By Marc J. Elzenbeck
When we last left our 3,500 pound purebred Holstein flight risk, we had upgraded the 4 foot high fence she had jumped, topping and criss-crossing it with electric wire. The group that hated the 100 mile-rated Zareba Energizer’s power included Leslie Lou “Minnie” Moo, her new calf Nettie, our dogs, their boss ravens, and me. It only took once. You could hear it pulse, and a wet cedar twig would spark on it. One morning in the rain I didn’t duck quite low enough under the gate. My jacket brushed the wire and it knocked me flat to the ground. Our pasture was as secure as Jurassic Park.
As Jeff Goldblum’s chaos scientist said in the movie, “Life will out.” At least one diabolical observer had noticed the obvious: a chain on a bolt was the only entry and exit, and the bolt was too short. Now, to say that cows have tongues is like saying Arnold Schwarzenegger has biceps. They can use their studded prehensile slabs to grip, wrap around and tear up reams of Timothy hay, and after watching us unlatch the gate a hundred times or so, she used that tongue to undo the chain and bolt, to do a Cowdini and navigate roads again to the nearest bull. This time she brought Nettie with her, who was 3 or 4 months old and still nursing.
Paradise Valley is only a mile or so away as the crow flies, and Farmer George, his bull and their hundred-plus pasture acres were accommodating. It was like sending your kids to a summer camp or your highly active in-laws to Europe. (Who are in the south of France right now. The city of Nice.) As summer waxed, we agreed to share any offspring and enjoyed 3 months or so of blessed grass-growing peace. Farmer George was an old hand with cows, however, and it didn’t take him long to say something about her being an oversized raging mutant, a less-than-ideal guest who repeatedly assaulted his Dexter bull. Whose lower stature, no matter how enthusiastic, was somewhat lacking.
After begging for a little more time, we used halters and ropes to walk our misunderstood romantic prize and her jaunty calf back into a newly bolted and locked pasture. Cowzilla was pregnant, so we indulged her accordingly. She ate with unbelievable gusto, growing even bigger and bossier. Mental note: acromegaly, which is what Andre the Giant had, might be a thing in bovines and I should have looked that up by now. Gestation for cows can vary by breed but is surprisingly similar to humans, about 280 days for Holsteins. Which would have put her calf into at least February, so when Christmas Break came up we left 1200 pounds of hay with a trusted young ranch hand and took the kids east to more sensible relatives.
On the night of December 21st a swirling, huge, light-flickering rain and storm system splashed all over the Olympic and Cascade ranges. Coming up on midnight, we were with our cousins past Issaquah near the foothills of Mount Si. We were drinking and dancing. The game was to pick the most ridiculous disco songs of all time, play them at top volume and deny middle age with emphasis on the Bee Gees, ABBA, and Rick James. At some point I noticed my phone ringing. It was our ranch hand.

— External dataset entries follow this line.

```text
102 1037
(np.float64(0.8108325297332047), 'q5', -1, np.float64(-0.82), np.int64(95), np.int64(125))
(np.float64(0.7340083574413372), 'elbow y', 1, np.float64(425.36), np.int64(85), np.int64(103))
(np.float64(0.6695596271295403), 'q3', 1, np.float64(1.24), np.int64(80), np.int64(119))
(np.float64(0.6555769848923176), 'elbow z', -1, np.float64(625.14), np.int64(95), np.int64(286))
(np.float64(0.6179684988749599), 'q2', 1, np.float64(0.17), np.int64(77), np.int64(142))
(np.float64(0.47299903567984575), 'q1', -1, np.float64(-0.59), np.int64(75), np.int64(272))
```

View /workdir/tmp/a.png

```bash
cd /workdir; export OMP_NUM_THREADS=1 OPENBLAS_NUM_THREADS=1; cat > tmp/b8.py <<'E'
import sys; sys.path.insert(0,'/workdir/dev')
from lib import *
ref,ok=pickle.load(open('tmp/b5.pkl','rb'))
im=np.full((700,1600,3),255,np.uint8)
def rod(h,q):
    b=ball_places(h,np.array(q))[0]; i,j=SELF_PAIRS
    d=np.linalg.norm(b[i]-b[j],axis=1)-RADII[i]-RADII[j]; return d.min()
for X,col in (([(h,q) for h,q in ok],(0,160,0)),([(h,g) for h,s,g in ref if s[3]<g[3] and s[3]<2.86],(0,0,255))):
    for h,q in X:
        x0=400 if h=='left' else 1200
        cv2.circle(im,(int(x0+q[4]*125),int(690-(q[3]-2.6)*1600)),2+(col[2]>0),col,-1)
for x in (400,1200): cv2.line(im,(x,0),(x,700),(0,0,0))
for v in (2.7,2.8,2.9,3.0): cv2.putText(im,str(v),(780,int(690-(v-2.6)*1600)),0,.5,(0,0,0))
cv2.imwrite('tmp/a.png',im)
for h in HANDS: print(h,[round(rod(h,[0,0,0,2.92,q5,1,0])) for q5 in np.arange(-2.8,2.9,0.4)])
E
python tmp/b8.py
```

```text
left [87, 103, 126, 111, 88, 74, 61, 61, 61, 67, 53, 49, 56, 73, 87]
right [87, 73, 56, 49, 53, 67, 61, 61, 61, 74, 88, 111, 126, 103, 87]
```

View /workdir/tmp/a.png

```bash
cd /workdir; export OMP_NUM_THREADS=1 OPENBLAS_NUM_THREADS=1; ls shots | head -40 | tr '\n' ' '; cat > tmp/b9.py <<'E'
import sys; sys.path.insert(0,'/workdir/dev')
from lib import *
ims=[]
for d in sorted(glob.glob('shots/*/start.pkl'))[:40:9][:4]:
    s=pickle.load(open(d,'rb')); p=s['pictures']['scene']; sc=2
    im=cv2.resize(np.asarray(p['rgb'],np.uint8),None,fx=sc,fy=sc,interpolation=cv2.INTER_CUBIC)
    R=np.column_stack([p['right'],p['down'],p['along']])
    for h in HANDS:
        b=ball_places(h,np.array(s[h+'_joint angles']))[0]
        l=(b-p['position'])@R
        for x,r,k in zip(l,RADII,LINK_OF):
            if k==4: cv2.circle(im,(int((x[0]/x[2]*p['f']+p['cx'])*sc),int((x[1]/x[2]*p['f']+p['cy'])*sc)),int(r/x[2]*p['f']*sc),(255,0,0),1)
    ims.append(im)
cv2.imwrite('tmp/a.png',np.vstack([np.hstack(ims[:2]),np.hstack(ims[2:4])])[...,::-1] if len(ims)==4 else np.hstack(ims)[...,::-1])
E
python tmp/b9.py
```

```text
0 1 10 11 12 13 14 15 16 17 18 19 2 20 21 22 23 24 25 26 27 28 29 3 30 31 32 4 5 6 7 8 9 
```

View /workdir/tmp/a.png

I stepped out into the gale and we yelled at each other. Cowzilla had broken the whole fence down. She and Nettie came up to the bedroom where he and a Polish guest were together. She thumped her head on the outside shingles hard enough to make them come outside. The cows mooed and galloped alarm all up and down the quarter mile drive. The confused young couple followed and looked in the wind and dark to find what was wrong, finding nothing. When they had finally gave up and came back to the house, a glistening black calf they hadn’t noticed before was waiting for them on the porch.
They took her into the foyer onto the flagstone and wrapped her in towels. Nettie, who was still nursing, who was too young to get pregnant and too young to carry anything to term, had just given birth to a 28 pound preemie. We called her Solstice.